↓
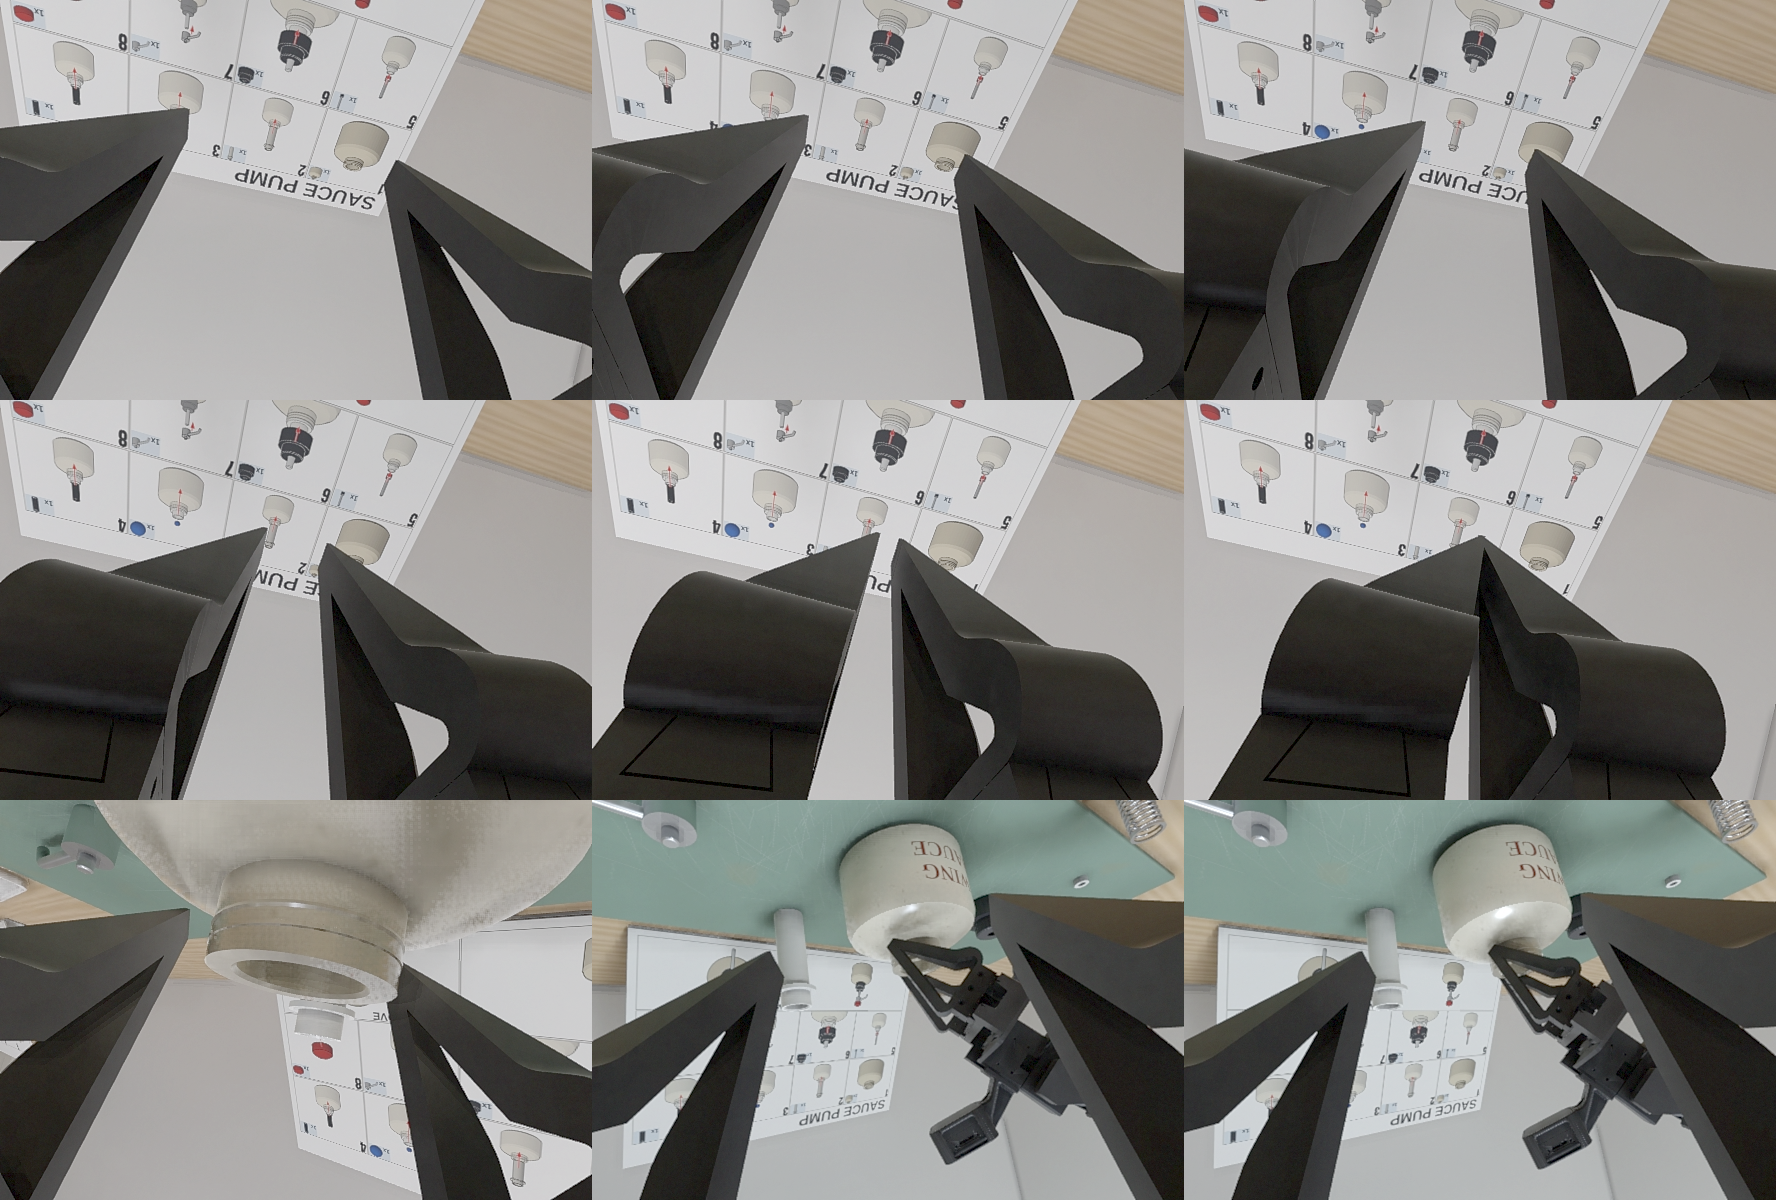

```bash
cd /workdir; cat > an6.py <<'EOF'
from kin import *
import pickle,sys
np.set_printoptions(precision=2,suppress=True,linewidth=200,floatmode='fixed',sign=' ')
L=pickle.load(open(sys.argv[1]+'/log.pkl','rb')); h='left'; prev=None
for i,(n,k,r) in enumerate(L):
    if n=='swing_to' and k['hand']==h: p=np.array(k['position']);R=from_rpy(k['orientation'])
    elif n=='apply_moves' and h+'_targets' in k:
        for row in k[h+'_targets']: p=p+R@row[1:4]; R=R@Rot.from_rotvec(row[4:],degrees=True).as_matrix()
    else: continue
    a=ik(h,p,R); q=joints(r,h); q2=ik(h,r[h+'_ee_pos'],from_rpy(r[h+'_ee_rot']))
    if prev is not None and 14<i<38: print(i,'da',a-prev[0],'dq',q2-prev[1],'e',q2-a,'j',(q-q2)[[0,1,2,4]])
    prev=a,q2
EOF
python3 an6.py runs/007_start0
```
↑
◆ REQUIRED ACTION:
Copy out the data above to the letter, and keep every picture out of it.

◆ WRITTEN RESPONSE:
```bash
cd /workdir; cat > an6.py <<'EOF'
from kin import *
import pickle,sys
np.set_printoptions(precision=2,suppress=True,linewidth=200,floatmode='fixed',sign=' ')
L=pickle.load(open(sys.argv[1]+'/log.pkl','rb')); h='left'; prev=None
for i,(n,k,r) in enumerate(L):
    if n=='swing_to' and k['hand']==h: p=np.array(k['position']);R=from_rpy(k['orientation'])
    elif n=='apply_moves' and h+'_targets' in k:
        for row in k[h+'_targets']: p=p+R@row[1:4]; R=R@Rot.from_rotvec(row[4:],degrees=True).as_matrix()
    else: continue
    a=ik(h,p,R); q=joints(r,h); q2=ik(h,r[h+'_ee_pos'],from_rpy(r[h+'_ee_rot']))
    if prev is not None and 14<i<38: print(i,'da',a-prev[0],'dq',q2-prev[1],'e',q2-a,'j',(q-q2)[[0,1,2,4]])
    prev=a,q2
EOF
python3 an6.py runs/007_start0
```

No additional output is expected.